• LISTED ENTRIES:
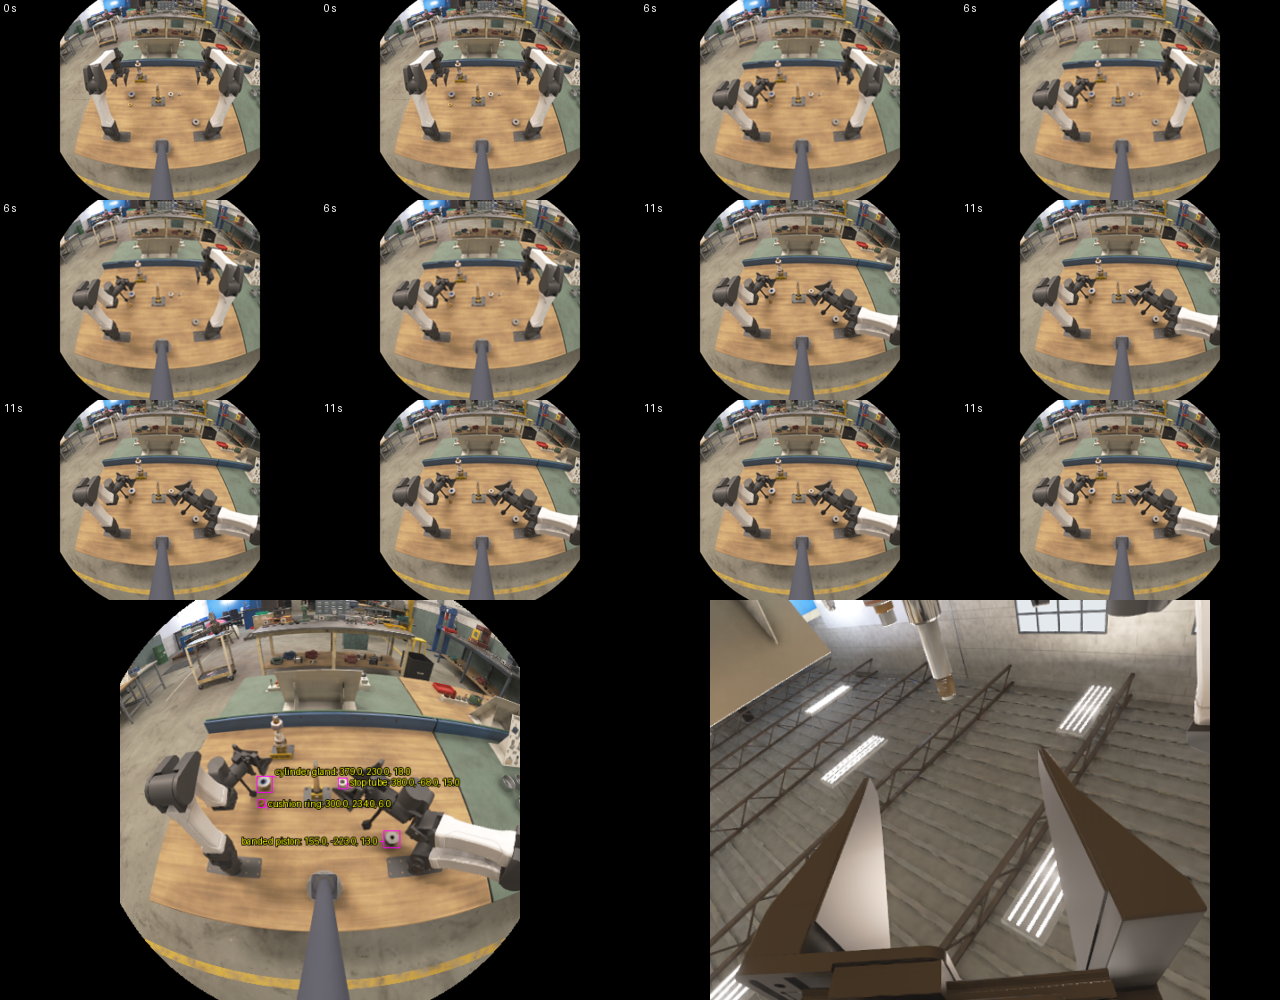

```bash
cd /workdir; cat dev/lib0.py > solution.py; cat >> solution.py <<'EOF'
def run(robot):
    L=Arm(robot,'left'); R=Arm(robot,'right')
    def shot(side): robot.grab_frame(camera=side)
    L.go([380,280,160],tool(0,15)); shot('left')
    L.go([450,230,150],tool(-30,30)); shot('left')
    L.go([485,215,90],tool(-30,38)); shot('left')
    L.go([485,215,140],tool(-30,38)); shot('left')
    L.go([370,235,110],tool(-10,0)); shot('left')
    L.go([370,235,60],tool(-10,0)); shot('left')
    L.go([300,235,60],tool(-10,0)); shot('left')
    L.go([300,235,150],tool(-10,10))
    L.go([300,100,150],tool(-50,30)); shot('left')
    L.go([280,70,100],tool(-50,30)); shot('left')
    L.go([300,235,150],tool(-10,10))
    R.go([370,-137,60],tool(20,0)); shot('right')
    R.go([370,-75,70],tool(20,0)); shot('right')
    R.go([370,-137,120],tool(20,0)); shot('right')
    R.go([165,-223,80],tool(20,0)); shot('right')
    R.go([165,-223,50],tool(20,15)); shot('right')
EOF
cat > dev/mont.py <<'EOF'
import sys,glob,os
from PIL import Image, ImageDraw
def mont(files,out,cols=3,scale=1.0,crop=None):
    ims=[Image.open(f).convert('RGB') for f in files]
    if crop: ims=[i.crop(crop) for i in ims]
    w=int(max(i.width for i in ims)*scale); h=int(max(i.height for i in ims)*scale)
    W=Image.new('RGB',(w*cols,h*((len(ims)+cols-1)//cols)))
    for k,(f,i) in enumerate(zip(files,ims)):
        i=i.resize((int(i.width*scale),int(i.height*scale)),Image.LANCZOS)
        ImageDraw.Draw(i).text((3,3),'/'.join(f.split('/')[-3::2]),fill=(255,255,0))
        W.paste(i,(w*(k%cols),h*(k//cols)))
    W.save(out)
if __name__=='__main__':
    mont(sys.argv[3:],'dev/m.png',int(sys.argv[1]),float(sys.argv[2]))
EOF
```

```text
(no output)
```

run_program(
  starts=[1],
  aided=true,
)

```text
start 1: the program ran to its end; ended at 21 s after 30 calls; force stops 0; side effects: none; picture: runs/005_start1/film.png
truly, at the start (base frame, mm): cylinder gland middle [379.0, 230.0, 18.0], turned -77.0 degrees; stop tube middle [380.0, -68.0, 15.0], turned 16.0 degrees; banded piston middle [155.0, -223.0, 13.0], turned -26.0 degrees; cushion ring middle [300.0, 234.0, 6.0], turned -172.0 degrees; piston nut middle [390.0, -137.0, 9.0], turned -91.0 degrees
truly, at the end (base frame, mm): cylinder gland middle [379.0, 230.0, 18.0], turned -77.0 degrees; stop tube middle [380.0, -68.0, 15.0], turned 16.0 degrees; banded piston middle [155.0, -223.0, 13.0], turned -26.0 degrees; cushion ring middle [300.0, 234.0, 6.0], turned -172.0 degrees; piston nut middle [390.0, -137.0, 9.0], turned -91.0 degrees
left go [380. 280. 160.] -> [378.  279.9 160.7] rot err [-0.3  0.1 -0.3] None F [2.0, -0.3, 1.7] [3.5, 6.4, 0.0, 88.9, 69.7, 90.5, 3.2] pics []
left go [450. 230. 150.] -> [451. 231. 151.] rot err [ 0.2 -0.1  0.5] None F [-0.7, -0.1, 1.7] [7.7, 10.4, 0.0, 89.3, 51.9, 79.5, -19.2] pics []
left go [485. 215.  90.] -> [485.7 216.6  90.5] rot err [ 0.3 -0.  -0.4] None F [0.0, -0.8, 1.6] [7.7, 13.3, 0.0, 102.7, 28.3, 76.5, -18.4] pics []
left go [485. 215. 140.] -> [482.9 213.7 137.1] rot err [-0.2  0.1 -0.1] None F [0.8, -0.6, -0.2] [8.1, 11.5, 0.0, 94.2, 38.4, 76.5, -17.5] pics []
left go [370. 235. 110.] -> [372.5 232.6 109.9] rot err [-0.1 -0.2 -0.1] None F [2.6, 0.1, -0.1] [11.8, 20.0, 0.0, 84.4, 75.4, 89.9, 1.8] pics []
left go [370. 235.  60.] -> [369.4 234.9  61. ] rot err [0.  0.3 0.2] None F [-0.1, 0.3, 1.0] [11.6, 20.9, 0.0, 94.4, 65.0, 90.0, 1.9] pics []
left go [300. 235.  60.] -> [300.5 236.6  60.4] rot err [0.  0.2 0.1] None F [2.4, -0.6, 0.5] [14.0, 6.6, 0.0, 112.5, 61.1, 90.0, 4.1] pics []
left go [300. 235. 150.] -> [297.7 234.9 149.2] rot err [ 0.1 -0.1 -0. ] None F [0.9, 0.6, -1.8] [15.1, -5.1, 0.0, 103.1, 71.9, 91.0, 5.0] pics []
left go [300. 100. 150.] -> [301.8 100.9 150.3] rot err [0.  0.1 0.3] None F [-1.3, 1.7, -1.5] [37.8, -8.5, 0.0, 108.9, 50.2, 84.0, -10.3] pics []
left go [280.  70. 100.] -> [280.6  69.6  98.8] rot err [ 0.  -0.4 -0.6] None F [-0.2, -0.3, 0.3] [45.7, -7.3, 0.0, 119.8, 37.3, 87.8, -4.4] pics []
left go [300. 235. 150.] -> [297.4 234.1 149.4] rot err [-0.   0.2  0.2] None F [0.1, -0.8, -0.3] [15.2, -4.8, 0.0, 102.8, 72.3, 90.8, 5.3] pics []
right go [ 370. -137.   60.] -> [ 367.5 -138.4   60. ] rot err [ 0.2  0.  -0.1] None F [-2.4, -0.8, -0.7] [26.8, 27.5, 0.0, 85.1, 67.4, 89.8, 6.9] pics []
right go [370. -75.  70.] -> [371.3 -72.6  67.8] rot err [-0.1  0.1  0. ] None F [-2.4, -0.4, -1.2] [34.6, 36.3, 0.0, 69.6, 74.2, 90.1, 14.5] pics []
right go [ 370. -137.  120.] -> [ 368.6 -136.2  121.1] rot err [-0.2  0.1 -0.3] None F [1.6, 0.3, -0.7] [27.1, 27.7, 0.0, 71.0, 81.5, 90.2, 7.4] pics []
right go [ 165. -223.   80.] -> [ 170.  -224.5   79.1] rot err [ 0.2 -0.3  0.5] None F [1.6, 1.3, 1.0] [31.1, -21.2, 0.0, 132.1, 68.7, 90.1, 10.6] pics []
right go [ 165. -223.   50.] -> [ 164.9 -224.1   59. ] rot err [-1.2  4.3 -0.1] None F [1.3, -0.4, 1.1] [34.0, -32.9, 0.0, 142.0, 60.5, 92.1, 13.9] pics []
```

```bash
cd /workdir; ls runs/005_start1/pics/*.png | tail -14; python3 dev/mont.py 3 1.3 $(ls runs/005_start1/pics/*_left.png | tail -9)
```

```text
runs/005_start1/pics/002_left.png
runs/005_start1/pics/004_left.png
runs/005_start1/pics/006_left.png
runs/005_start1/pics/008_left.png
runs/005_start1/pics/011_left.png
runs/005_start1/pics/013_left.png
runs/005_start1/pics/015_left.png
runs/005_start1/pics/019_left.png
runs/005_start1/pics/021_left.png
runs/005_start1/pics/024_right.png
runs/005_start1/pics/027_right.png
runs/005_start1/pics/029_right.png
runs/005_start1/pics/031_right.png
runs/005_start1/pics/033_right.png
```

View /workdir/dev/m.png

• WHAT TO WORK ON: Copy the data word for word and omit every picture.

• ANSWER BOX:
```bash
cd /workdir; cat dev/lib0.py > solution.py; cat >> solution.py <<'EOF'
def run(robot):
    L=Arm(robot,'left'); R=Arm(robot,'right')
    def shot(side): robot.grab_frame(camera=side)
    L.go([380,280,160],tool(0,15)); shot('left')
    L.go([450,230,150],tool(-30,30)); shot('left')
    L.go([485,215,90],tool(-30,38)); shot('left')
    L.go([485,215,140],tool(-30,38)); shot('left')
    L.go([370,235,110],tool(-10,0)); shot('left')
    L.go([370,235,60],tool(-10,0)); shot('left')
    L.go([300,235,60],tool(-10,0)); shot('left')
    L.go([300,235,150],tool(-10,10))
    L.go([300,100,150],tool(-50,30)); shot('left')
    L.go([280,70,100],tool(-50,30)); shot('left')
    L.go([300,235,150],tool(-10,10))
    R.go([370,-137,60],tool(20,0)); shot('right')
    R.go([370,-75,70],tool(20,0)); shot('right')
    R.go([370,-137,120],tool(20,0)); shot('right')
    R.go([165,-223,80],tool(20,0)); shot('right')
    R.go([165,-223,50],tool(20,15)); shot('right')
EOF
cat > dev/mont.py <<'EOF'
import sys,glob,os
from PIL import Image, ImageDraw
def mont(files,out,cols=3,scale=1.0,crop=None):
    ims=[Image.open(f).convert('RGB') for f in files]
    if crop: ims=[i.crop(crop) for i in ims]
    w=int(max(i.width for i in ims)*scale); h=int(max(i.height for i in ims)*scale)
    W=Image.new('RGB',(w*cols,h*((len(ims)+cols-1)//cols)))
    for k,(f,i) in enumerate(zip(files,ims)):
        i=i.resize((int(i.width*scale),int(i.height*scale)),Image.LANCZOS)
        ImageDraw.Draw(i).text((3,3),'/'.join(f.split('/')[-3::2]),fill=(255,255,0))
        W.paste(i,(w*(k%cols),h*(k//cols)))
    W.save(out)
if __name__=='__main__':
    mont(sys.argv[3:],'dev/m.png',int(sys.argv[1]),float(sys.argv[2]))
EOF
```

```text
(no output)
```

run_program(
  starts=[1],
  aided=true,
)

```text
start 1: the program ran to its end; ended at 21 s after 30 calls; force stops 0; side effects: none; picture: runs/005_start1/film.png
truly, at the start (base frame, mm): cylinder gland middle [379.0, 230.0, 18.0], turned -77.0 degrees; stop tube middle [380.0, -68.0, 15.0], turned 16.0 degrees; banded piston middle [155.0, -223.0, 13.0], turned -26.0 degrees; cushion ring middle [300.0, 234.0, 6.0], turned -172.0 degrees; piston nut middle [390.0, -137.0, 9.0], turned -91.0 degrees
truly, at the end (base frame, mm): cylinder gland middle [379.0, 230.0, 18.0], turned -77.0 degrees; stop tube middle [380.0, -68.0, 15.0], turned 16.0 degrees; banded piston middle [155.0, -223.0, 13.0], turned -26.0 degrees; cushion ring middle [300.0, 234.0, 6.0], turned -172.0 degrees; piston nut middle [390.0, -137.0, 9.0], turned -91.0 degrees
left go [380. 280. 160.] -> [378.  279.9 160.7] rot err [-0.3  0.1 -0.3] None F [2.0, -0.3, 1.7] [3.5, 6.4, 0.0, 88.9, 69.7, 90.5, 3.2] pics []
left go [450. 230. 150.] -> [451. 231. 151.] rot err [ 0.2 -0.1  0.5] None F [-0.7, -0.1, 1.7] [7.7, 10.4, 0.0, 89.3, 51.9, 79.5, -19.2] pics []
left go [485. 215.  90.] -> [485.7 216.6  90.5] rot err [ 0.3 -0.  -0.4] None F [0.0, -0.8, 1.6] [7.7, 13.3, 0.0, 102.7, 28.3, 76.5, -18.4] pics []
left go [485. 215. 140.] -> [482.9 213.7 137.1] rot err [-0.2  0.1 -0.1] None F [0.8, -0.6, -0.2] [8.1, 11.5, 0.0, 94.2, 38.4, 76.5, -17.5] pics []
left go [370. 235. 110.] -> [372.5 232.6 109.9] rot err [-0.1 -0.2 -0.1] None F [2.6, 0.1, -0.1] [11.8, 20.0, 0.0, 84.4, 75.4, 89.9, 1.8] pics []
left go [370. 235.  60.] -> [369.4 234.9  61. ] rot err [0.  0.3 0.2] None F [-0.1, 0.3, 1.0] [11.6, 20.9, 0.0, 94.4, 65.0, 90.0, 1.9] pics []
left go [300. 235.  60.] -> [300.5 236.6  60.4] rot err [0.  0.2 0.1] None F [2.4, -0.6, 0.5] [14.0, 6.6, 0.0, 112.5, 61.1, 90.0, 4.1] pics []
left go [300. 235. 150.] -> [297.7 234.9 149.2] rot err [ 0.1 -0.1 -0. ] None F [0.9, 0.6, -1.8] [15.1, -5.1, 0.0, 103.1, 71.9, 91.0, 5.0] pics []
left go [300. 100. 150.] -> [301.8 100.9 150.3] rot err [0.  0.1 0.3] None F [-1.3, 1.7, -1.5] [37.8, -8.5, 0.0, 108.9, 50.2, 84.0, -10.3] pics []
left go [280.  70. 100.] -> [280.6  69.6  98.8] rot err [ 0.  -0.4 -0.6] None F [-0.2, -0.3, 0.3] [45.7, -7.3, 0.0, 119.8, 37.3, 87.8, -4.4] pics []
left go [300. 235. 150.] -> [297.4 234.1 149.4] rot err [-0.   0.2  0.2] None F [0.1, -0.8, -0.3] [15.2, -4.8, 0.0, 102.8, 72.3, 90.8, 5.3] pics []
right go [ 370. -137.   60.] -> [ 367.5 -138.4   60. ] rot err [ 0.2  0.  -0.1] None F [-2.4, -0.8, -0.7] [26.8, 27.5, 0.0, 85.1, 67.4, 89.8, 6.9] pics []
right go [370. -75.  70.] -> [371.3 -72.6  67.8] rot err [-0.1  0.1  0. ] None F [-2.4, -0.4, -1.2] [34.6, 36.3, 0.0, 69.6, 74.2, 90.1, 14.5] pics []
right go [ 370. -137.  120.] -> [ 368.6 -136.2  121.1] rot err [-0.2  0.1 -0.3] None F [1.6, 0.3, -0.7] [27.1, 27.7, 0.0, 71.0, 81.5, 90.2, 7.4] pics []
right go [ 165. -223.   80.] -> [ 170.  -224.5   79.1] rot err [ 0.2 -0.3  0.5] None F [1.6, 1.3, 1.0] [31.1, -21.2, 0.0, 132.1, 68.7, 90.1, 10.6] pics []
right go [ 165. -223.   50.] -> [ 164.9 -224.1   59. ] rot err [-1.2  4.3 -0.1] None F [1.3, -0.4, 1.1] [34.0, -32.9, 0.0, 142.0, 60.5, 92.1, 13.9] pics []
```

```bash
cd /workdir; ls runs/005_start1/pics/*.png | tail -14; python3 dev/mont.py 3 1.3 $(ls runs/005_start1/pics/*_left.png | tail -9)
```

```text
runs/005_start1/pics/002_left.png
runs/005_start1/pics/004_left.png
runs/005_start1/pics/006_left.png
runs/005_start1/pics/008_left.png
runs/005_start1/pics/011_left.png
runs/005_start1/pics/013_left.png
runs/005_start1/pics/015_left.png
runs/005_start1/pics/019_left.png
runs/005_start1/pics/021_left.png
runs/005_start1/pics/024_right.png
runs/005_start1/pics/027_right.png
runs/005_start1/pics/029_right.png
runs/005_start1/pics/031_right.png
runs/005_start1/pics/033_right.png
```

View /workdir/dev/m.png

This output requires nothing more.